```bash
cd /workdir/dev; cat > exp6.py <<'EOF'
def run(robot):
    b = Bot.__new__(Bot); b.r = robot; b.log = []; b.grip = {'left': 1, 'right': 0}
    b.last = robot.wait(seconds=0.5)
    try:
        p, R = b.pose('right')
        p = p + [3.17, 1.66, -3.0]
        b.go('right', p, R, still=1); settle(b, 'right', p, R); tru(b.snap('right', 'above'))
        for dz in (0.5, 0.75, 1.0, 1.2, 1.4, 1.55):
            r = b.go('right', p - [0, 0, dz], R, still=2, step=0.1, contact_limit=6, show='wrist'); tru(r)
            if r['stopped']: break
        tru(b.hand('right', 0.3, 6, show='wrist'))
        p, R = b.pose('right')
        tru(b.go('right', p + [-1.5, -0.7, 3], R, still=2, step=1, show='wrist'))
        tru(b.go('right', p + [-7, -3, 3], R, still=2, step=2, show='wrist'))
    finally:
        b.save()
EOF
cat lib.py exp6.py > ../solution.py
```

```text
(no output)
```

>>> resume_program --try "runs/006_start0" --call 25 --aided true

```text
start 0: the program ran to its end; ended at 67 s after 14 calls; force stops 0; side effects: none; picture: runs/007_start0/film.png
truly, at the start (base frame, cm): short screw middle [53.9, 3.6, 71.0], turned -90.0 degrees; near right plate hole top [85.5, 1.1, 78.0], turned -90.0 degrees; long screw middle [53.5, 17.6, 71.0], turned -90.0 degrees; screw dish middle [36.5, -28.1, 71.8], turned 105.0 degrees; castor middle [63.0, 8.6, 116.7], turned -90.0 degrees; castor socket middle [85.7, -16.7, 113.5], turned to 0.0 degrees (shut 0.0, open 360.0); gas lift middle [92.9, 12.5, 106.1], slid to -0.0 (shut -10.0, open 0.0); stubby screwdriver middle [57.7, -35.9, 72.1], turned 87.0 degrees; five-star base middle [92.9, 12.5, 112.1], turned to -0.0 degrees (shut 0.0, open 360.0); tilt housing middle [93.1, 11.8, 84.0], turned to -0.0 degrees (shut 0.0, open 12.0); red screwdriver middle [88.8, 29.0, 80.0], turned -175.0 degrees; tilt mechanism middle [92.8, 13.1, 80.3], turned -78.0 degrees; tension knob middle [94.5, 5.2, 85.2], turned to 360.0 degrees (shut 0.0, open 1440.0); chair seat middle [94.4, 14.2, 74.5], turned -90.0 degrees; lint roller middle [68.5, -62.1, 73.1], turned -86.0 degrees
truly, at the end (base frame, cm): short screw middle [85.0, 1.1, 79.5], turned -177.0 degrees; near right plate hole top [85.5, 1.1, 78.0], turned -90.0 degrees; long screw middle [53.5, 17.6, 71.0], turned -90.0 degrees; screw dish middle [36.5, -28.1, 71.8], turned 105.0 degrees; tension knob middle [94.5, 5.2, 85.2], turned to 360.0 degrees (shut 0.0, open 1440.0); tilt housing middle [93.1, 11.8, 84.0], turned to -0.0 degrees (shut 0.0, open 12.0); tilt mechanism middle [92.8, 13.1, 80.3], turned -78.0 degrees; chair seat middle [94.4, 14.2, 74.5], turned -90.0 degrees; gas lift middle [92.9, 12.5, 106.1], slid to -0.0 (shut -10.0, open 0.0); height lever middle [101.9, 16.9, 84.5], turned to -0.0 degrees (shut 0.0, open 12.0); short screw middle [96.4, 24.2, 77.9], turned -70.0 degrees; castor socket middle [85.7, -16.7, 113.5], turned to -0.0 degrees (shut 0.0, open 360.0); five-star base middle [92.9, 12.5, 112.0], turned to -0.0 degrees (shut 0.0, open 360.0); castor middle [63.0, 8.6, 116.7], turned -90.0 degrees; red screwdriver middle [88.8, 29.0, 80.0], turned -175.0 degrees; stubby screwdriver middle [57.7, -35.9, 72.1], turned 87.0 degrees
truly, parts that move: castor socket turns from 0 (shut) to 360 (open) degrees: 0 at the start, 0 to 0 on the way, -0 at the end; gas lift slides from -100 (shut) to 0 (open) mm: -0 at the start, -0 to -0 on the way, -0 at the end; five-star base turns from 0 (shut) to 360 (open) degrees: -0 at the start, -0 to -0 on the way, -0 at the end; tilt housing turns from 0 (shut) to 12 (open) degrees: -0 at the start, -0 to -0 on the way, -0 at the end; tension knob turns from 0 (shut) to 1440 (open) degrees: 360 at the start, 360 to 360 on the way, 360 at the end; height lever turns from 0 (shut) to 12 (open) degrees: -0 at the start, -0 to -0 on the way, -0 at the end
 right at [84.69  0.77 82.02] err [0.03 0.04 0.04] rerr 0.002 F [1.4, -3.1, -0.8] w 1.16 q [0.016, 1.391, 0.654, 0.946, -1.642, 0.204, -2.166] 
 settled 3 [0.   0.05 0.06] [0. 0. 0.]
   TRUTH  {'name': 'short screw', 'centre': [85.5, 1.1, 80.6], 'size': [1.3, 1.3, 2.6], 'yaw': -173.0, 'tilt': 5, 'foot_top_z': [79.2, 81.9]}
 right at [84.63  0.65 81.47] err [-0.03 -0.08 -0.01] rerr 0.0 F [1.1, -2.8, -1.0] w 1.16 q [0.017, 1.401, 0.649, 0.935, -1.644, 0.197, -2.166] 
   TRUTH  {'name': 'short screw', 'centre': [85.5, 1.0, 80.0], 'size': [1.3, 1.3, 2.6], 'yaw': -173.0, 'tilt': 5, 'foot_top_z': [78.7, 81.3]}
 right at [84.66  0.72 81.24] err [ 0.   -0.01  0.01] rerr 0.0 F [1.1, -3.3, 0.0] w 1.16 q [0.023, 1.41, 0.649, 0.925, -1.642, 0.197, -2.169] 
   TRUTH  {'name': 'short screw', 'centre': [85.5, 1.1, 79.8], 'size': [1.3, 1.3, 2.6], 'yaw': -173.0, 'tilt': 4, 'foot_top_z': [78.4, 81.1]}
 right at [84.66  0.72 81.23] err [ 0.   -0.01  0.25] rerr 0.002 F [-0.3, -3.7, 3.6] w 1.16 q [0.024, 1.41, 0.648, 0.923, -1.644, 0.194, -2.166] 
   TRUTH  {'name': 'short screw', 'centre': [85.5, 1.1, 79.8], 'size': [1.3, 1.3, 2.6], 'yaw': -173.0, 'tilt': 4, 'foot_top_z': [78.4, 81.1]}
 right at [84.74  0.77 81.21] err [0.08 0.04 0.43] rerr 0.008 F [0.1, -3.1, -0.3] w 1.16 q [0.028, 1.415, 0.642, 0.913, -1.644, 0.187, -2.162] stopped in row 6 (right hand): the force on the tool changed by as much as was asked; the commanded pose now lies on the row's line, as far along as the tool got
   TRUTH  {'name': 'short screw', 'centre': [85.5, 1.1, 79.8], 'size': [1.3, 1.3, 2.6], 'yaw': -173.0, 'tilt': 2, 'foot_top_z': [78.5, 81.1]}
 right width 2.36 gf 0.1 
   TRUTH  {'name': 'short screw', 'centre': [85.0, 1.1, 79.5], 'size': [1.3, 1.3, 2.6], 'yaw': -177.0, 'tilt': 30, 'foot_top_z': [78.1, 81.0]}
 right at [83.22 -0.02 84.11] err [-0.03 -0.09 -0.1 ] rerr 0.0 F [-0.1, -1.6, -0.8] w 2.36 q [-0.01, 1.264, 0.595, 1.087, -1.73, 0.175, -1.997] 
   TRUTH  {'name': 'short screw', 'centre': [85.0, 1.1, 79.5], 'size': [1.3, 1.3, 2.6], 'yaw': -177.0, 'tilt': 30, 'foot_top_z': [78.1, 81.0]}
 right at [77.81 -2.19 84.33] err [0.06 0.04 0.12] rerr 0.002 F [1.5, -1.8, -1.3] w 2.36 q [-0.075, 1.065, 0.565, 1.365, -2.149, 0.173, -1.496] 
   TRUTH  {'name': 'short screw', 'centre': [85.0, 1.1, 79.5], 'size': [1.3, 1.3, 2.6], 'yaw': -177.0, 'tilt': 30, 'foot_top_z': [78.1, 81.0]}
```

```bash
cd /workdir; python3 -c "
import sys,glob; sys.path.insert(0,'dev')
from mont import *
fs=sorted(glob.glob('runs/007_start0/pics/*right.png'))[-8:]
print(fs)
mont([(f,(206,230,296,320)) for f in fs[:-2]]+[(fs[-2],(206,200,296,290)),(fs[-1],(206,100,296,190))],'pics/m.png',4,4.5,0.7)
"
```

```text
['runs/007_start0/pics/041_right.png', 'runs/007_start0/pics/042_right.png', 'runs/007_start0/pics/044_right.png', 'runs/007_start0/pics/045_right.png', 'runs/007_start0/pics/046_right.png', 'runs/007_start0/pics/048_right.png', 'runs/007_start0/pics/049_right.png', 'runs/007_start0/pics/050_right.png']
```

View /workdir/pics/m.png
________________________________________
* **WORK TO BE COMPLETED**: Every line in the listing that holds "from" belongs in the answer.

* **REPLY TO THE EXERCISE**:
truly, parts that move: castor socket turns from 0 (shut) to 360 (open) degrees: 0 at the start, 0 to 0 on the way, -0 at the end; gas lift slides from -100 (shut) to 0 (open) mm: -0 at the start, -0 to -0 on the way, -0 at the end; five-star base turns from 0 (shut) to 360 (open) degrees: -0 at the start, -0 to -0 on the way, -0 at the end; tilt housing turns from 0 (shut) to 12 (open) degrees: -0 at the start, -0 to -0 on the way, -0 at the end; tension knob turns from 0 (shut) to 1440 (open) degrees: 360 at the start, 360 to 360 on the way, 360 at the end; height lever turns from 0 (shut) to 12 (open) degrees: -0 at the start, -0 to -0 on the way, -0 at the end
from mont import *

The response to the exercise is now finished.